It is now widely accepted that there are many factors that increase our chances of contracting cancer. All too often these factors are associated with our lifestyle. ‘You are what you eat’ may be a cliché, but it could make a huge difference to our body’s ability to protect itself.
In his book, Everything that you need to know to help you beat cancer, Chris Woollams brings together the results of tremendous amounts of research undertaken to help his daughter, Catherine, who was diagnosed as having a brain tumour. He gives chapter and verse on his findings and the mix of treatments that led Catherine to being given the all clear and resuming a full life – albeit with a totally different diet and lifestyle.
Generations ago, the food we ate was grown or raised at home. We knew what the animals were fed, the only fertilisers put around the vegetables were natural manures and nothing was added to the water. Nowadays, life is very different. We shop at supermarkets because it’s convenient and the produce looks good. We buy meals to microwave and serve in five minutes. We eat ‘food’ that is processed and purified beyond all recognition.
Fruit and vegetables are sprayed with insecticides and fertilisers, and with preservatives for the long journey to the warehouse and colourants to keep them looking good. Then, when they arrive, they are given a spray shower to make them look fresh! Animals are fed on antibiotics, growth hormones and steroids to fatten them up and keep them healthy – a sick animal is bad for the profit margins! Any crops they are fed are likely to have been sprayed with chemicals. You are what you eat– everything that is on and in the food you eat is taken into your body. Is it any wonder, then, that it has been shown that there is a relationship, both positive and negative, between the food we eat and certain types of cancer – usually those that are connected to hormones, such as liver, breast, colon, prostate and stomach?
Top of the Nine Nasties List is milk and dairy products. Humans are the only animals who drink the milk of different species (cows, goats etc). Milk commonly contains oestrogen, pesticides, animal fat and perhaps also growth hormones or antibiotics. Research in Scandinavia in 2000 concluded that, “there is a direct link between consumption of dairy foods and testicular and prostate cancer rates”.
Meat and animal fats are also not good for you, again because of the chemicals contained in them. Even farmed fish is not good: farmed salmon, for instance, contains 20 per cent more fat than natural fish.
Fats and oils increase oestrogen levels in the body, increasing the risk of breast and prostate cancers. Saturated fats are the worst – stay away from fried snack foods and fast foods. Olive oil is monounsaturated and is better, but is still best used in moderation.
Refined and processed foods are just as bad. White flour, as we know, has had much of its original goodness removed, for instance. All processed and ‘ready to eat’, foods have preservatives added to increase their shelf life. Check the ingredients – do you really want all that inside your body?
Sugar and salt are also nasties. Recent studies have shown that many of our favourite breakfast cereals (yes, even the so-called healthy ones) are high in salt and/or sugar, which are anything but healthy. Pressure is now being put on manufacturers to reduce these dangerous ingredients. Beware of hidden salt and sugar – the most unlikely products contain one or the other or both!
Roasted or baked snacks – crisps, crispbreads, biscuits and the like – very often contain acrylamides. These are produced when the cooking process takes place at a temperature above 120 degrees centigrade. Acrylamides are highly toxic – how many children do you know who eat such snacks every day?
Nitrites are equally nasty. They are used as preservatives in foods such as ham, sausages and other meats. In the article about children’s cancers, the point was made about the direct link that has been established in the US between the nitrites in hot dogs and brain cancers.
Caffeine is a poison. It is found, as we all know, in coffee, tea, chocolate and many soft drinks. It depletes the body of many vitamins, but especially the B vitamins so vital for women, and can damage the immune system.
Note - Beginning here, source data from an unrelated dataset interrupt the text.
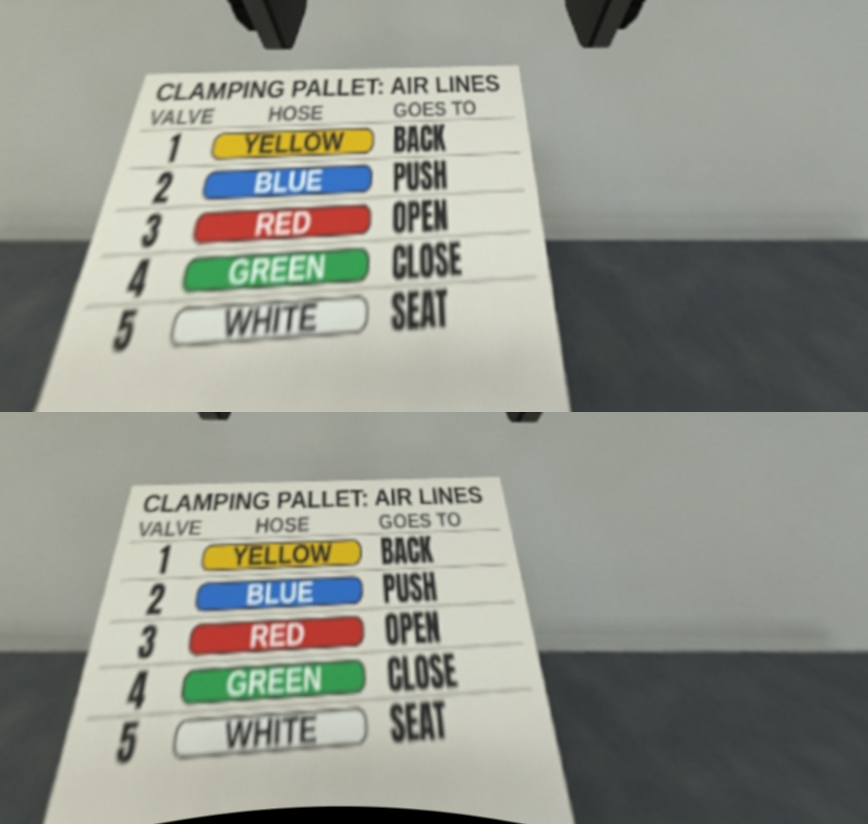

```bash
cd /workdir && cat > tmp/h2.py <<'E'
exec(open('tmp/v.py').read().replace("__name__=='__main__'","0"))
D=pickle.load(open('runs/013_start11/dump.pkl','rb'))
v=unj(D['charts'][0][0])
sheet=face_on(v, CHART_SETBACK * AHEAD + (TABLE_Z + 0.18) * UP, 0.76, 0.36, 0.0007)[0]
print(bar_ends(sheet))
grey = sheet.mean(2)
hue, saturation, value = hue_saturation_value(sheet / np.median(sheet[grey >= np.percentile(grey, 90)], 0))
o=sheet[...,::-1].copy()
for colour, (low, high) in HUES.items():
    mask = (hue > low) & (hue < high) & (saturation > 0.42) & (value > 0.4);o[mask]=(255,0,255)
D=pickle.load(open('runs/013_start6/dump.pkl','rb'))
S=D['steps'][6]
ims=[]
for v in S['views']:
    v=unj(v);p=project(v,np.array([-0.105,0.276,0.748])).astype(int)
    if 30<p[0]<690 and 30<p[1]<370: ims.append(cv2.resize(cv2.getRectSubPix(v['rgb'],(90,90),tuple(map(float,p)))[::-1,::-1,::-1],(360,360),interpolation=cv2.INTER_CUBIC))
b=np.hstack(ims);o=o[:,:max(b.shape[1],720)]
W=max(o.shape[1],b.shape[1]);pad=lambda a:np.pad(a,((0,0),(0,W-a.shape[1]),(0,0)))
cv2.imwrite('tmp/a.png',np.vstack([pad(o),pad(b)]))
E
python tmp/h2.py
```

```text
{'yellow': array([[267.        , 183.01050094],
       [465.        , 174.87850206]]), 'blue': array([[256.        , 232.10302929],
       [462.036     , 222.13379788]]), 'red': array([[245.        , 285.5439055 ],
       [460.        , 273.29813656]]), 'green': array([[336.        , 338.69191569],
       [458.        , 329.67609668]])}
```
Do you have a sweet tooth? Be careful of those artificial sweeteners! If you gave up sugar because it was bad for you and turned to sweeteners instead, think again. Aspartame, commonly used as a low calorie sweetener in diet drinks and yoghurts, is believed by some to be a neurotoxin and a carcinogen (cancer-causing agent). While the arguments rage, the tests continue. It certainly triggers aggressive brain tumours in rats – but nothing definitive has been found yet to prove the link with brain tumours in children. On the other hand, there have been many studies to prove the link between saccharin – another common sweetener – and bladder cancer, so think carefully.
We are what we eat. We live in a country where fresh fruit and vegetables abound, where the fish comes straight from the sea and where olive oil is natural. As Chris Woollams says, “think nourishment, think nutritious” – we could all be doing our bodies a big favour!